Hals, in that very scarce book, his ‘History of Cornwall,’ reprinted, with some omissions, a few years since, by the late Davies Gilbert, P.R.S., mentions the hospitality existing in that county in the beginning of the eighteenth century, referring particularly to the establishment of John Carminow, who kept open house for all comers and goers, drinkers, minstrels, dancers, and what not, during the Christmas time; his usual allowance of provisions for that season being twelve fat bullocks, twenty Cornish bushels of wheat (about sixty of usual measure), thirty-six sheep, with hogs, lambs, and fowls, of all sorts, and drink made of wheat and oat malt proportionable; barley-malt being then little known in those parts. Genuine hospitality was indeed to be met with in most of the provinces; but still the general effect was a falling off in the observance of Christmas. Garrick, in returning thanks to his friend Bunbury (the caricaturist) for some Norfolk game, at Christmas, says,—
“Few presents now to friends are sent,
Few hours in merry-making spent;
Old-fashioned folks there are indeed,
Whose hogs and pigs at Christmas bleed;
Whose honest hearts no modes refine,
They send their puddings and their chine.”
Even down to the present time—although the spirit has sadly abated, and been modified, and is still abating under the influence of the genius of the age, which requires work and not play—the festivities are yet kept up in many parts in a genial feeling of kindness and hospitality, not only in the dwellings of the humbler classes, who encroach upon their hard-gained earnings for the exigencies of the season, and of those of higher grade, where the luxuries mingle with the comforts of life; but also in the mansions of the opulent, and in the baronial hall, where still remain the better privileges of feudal state; and especially in the palace of our sovereign, who wisely considers the state of royalty not incompatible with the blessings of domestic enjoyment, and has shown how the dignity of a reigning queen is perfectly consistent with the exemplary performance of the duties of a wife and mother.

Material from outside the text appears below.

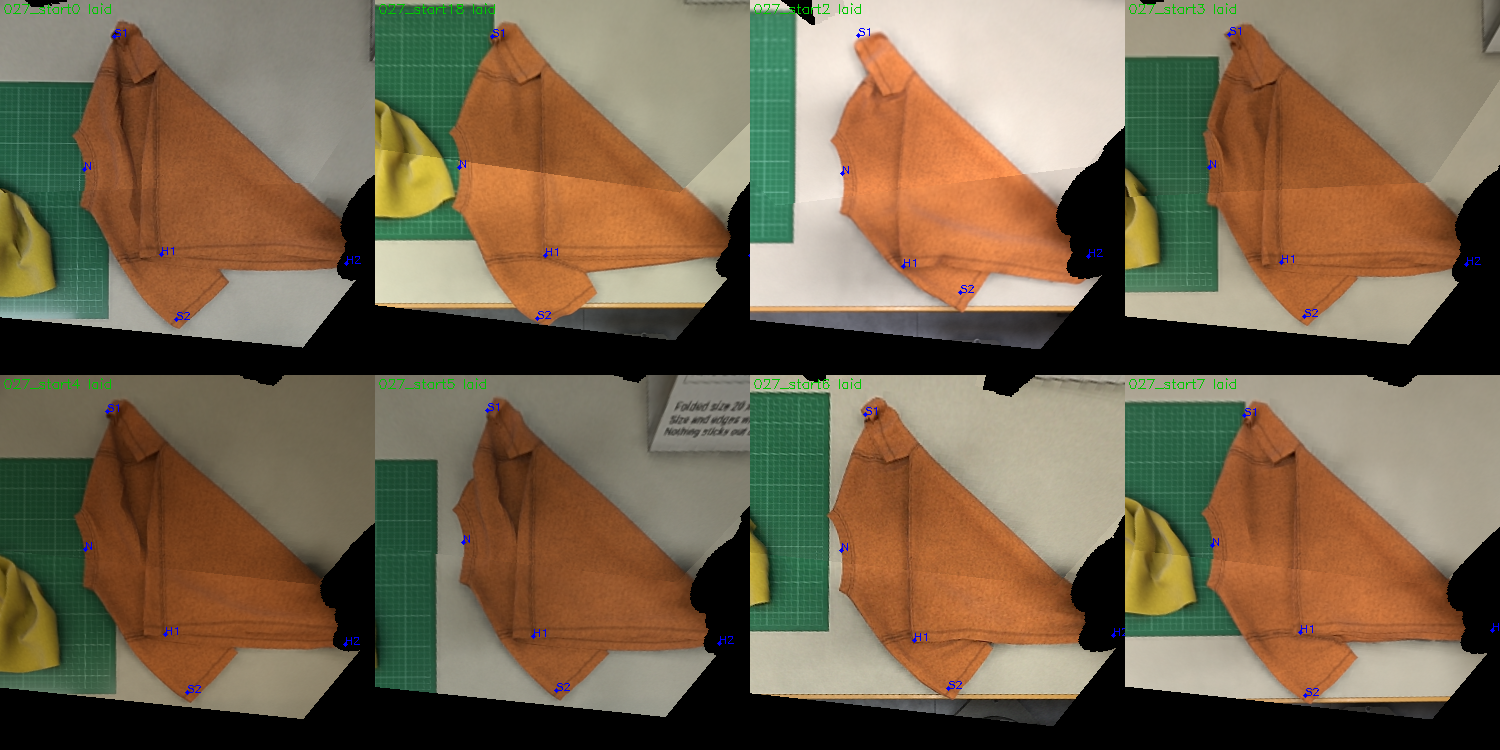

And surely a cheerful observance of this festival is quite allowable with the requirements for mental exertion of the present times; and hospitality and innocent revelry may be used as safety valves for our high pressure educational power,—
“Kind hearts can make December blithe as May,
And in each morrow find a New Year’s Day.”

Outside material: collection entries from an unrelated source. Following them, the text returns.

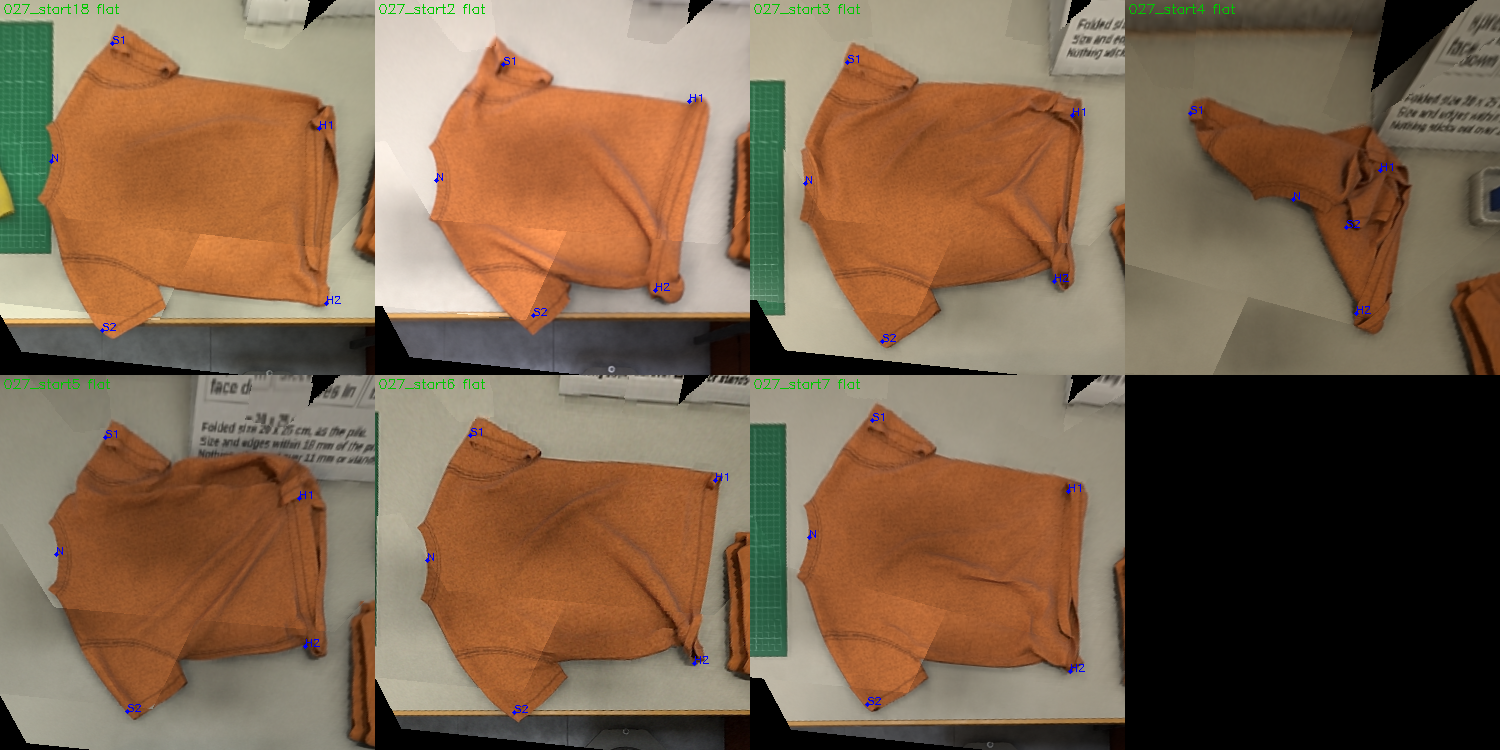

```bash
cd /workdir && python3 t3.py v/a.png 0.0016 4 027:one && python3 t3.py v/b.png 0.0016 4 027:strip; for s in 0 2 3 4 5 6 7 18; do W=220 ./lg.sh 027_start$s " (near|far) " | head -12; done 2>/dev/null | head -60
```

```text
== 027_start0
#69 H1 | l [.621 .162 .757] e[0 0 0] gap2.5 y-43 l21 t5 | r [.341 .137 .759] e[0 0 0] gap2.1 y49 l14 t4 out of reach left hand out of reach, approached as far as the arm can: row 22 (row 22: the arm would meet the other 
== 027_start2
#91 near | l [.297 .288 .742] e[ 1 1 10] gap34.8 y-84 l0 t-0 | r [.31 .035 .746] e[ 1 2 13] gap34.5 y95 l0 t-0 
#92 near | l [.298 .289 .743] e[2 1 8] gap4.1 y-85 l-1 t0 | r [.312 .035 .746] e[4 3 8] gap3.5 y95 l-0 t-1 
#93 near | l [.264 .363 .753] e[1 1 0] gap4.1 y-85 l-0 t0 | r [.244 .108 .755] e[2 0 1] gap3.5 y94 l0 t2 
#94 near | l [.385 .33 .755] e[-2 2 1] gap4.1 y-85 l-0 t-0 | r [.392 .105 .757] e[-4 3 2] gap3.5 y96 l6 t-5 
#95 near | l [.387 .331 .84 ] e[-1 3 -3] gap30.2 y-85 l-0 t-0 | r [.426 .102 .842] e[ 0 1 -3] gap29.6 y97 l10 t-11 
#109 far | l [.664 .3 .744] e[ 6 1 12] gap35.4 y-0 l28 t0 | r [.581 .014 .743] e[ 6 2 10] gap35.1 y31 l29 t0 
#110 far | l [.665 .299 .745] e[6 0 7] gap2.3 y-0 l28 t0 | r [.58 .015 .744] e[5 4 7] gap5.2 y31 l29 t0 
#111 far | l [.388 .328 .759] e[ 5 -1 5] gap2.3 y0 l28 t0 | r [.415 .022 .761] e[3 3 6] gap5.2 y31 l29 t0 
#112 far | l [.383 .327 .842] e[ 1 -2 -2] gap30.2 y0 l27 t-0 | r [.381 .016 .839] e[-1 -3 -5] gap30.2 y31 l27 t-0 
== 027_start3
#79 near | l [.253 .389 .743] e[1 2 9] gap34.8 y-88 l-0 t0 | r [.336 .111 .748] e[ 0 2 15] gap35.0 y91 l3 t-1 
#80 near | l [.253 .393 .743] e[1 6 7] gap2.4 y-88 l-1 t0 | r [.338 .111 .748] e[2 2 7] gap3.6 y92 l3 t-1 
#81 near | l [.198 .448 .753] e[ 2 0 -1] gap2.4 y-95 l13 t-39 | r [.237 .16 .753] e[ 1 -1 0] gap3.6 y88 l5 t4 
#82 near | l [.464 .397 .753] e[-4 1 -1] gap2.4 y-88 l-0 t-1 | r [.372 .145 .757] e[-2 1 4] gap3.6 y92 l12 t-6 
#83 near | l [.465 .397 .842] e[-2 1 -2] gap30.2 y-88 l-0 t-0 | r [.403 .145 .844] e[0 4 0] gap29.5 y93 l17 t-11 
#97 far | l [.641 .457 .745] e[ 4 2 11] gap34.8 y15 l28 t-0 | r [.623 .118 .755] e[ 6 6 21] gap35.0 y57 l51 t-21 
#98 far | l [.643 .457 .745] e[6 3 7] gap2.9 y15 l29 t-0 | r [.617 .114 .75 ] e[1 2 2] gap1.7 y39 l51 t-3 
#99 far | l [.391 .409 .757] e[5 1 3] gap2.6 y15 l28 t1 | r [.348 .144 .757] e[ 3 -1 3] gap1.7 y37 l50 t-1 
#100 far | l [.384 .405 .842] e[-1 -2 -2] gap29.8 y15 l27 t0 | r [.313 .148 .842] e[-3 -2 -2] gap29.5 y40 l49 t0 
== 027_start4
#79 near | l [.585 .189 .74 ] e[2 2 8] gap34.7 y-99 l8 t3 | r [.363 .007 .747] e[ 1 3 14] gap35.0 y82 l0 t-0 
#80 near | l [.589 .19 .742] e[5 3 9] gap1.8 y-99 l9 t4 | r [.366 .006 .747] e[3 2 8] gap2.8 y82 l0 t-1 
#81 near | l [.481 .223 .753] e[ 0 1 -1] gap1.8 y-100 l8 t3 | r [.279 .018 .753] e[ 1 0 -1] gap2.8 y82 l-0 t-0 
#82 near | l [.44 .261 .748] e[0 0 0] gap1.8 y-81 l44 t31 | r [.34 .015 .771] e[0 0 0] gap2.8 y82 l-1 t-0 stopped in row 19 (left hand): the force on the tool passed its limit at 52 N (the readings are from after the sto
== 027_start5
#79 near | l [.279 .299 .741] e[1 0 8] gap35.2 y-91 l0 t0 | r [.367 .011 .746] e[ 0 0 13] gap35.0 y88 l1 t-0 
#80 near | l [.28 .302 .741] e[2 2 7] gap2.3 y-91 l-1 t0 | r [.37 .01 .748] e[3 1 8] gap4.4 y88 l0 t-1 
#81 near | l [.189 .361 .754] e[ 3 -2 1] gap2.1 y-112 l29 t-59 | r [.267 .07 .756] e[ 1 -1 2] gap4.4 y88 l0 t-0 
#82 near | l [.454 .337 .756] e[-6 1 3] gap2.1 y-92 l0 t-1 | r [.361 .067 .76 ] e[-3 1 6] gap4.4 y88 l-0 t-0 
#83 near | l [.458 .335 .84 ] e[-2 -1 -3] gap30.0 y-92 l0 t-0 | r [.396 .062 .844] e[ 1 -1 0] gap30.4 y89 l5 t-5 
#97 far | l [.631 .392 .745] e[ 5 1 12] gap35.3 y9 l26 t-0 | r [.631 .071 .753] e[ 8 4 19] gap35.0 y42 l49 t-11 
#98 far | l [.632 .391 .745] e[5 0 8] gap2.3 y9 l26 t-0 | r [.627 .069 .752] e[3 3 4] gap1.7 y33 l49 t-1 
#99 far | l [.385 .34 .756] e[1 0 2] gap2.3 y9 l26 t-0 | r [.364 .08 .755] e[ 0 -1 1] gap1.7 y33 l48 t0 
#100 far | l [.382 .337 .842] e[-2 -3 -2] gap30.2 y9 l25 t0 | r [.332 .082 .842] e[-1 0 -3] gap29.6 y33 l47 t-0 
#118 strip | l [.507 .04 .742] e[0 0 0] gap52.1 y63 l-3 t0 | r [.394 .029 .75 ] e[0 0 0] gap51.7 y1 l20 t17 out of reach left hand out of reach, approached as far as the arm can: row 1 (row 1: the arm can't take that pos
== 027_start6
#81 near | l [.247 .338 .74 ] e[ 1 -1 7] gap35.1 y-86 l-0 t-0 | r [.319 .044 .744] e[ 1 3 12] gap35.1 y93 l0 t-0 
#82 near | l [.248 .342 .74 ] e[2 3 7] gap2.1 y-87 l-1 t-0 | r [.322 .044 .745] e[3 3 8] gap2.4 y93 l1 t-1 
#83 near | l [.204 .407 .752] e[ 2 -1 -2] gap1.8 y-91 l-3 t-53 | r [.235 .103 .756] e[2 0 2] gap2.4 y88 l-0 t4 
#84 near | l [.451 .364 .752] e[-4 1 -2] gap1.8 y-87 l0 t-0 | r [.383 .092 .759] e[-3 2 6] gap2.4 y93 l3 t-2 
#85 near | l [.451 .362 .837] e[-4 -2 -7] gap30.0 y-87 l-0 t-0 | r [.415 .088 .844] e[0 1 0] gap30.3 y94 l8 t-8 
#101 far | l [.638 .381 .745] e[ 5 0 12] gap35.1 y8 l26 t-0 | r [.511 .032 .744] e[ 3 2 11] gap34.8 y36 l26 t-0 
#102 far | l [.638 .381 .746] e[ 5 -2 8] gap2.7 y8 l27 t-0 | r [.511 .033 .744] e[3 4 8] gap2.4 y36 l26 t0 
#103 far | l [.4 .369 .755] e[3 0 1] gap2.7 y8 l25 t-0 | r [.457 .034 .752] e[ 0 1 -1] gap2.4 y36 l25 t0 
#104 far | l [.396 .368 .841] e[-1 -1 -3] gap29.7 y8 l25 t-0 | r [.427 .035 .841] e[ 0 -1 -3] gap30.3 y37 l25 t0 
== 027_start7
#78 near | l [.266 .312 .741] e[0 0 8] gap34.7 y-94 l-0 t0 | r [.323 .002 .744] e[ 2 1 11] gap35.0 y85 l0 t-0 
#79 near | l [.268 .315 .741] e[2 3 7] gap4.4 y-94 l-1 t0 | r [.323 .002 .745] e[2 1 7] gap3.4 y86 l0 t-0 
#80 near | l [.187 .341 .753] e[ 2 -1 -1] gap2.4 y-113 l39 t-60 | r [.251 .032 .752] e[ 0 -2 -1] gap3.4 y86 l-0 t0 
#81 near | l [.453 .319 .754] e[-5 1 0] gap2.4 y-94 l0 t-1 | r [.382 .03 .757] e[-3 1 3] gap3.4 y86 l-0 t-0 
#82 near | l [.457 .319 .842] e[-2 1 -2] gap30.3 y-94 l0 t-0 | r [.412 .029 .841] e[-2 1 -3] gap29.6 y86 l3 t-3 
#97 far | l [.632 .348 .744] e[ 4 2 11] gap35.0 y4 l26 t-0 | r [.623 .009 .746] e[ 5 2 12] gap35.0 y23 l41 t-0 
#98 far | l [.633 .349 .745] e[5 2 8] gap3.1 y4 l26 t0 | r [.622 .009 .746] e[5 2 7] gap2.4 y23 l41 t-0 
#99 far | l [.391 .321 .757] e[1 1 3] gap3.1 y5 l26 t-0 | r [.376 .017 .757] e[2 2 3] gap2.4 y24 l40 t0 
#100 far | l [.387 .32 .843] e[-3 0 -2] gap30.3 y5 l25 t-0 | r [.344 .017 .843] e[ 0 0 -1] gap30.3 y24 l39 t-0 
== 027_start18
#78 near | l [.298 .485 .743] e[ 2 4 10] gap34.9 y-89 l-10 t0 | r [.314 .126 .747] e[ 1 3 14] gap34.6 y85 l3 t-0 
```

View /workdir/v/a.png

In some parts the wassail-bowl may yet be found, though most commonly in the guise of toast and ale, without the roasted apples.
In juvenile parties, snap-dragon, throwing its mysterious and witch-like hue over the faces of the bystanders, is sometimes yet permitted. Not Poins’s, who swallowed down candle-ends for flap-dragons; but the veritable Malaga fruit, carolling away in the frolicsome spirit, burning the fingers but rejoicing the palate of the adventurous youth, and half frightened little maiden reveller. The custom is old, but not quite so old as stated in the curious play of ‘Lingua;’ by the performance of one character, wherein—Tactus—Oliver Cromwell is said to have had his first dream of ambition.
“Memory. O, I remember this dish well; it was first invented by Pluto, to entertain Proserpina withal.
Phantastes. I think not so, Memory; for when Hercules had kill’d the flaming dragon of Hesperia, with the apples of that orchard he made this fiery meat; in memory whereof he named it snapdragon.“
There is still a species of flapdragon in the west, among the peasantry, by means of a cup of ale or cyder with a lighted candle standing in it: the difficulty being for a man to drink the liquor, without having his face singed, while his companions are singing some doggrel verses about Tom Toddy.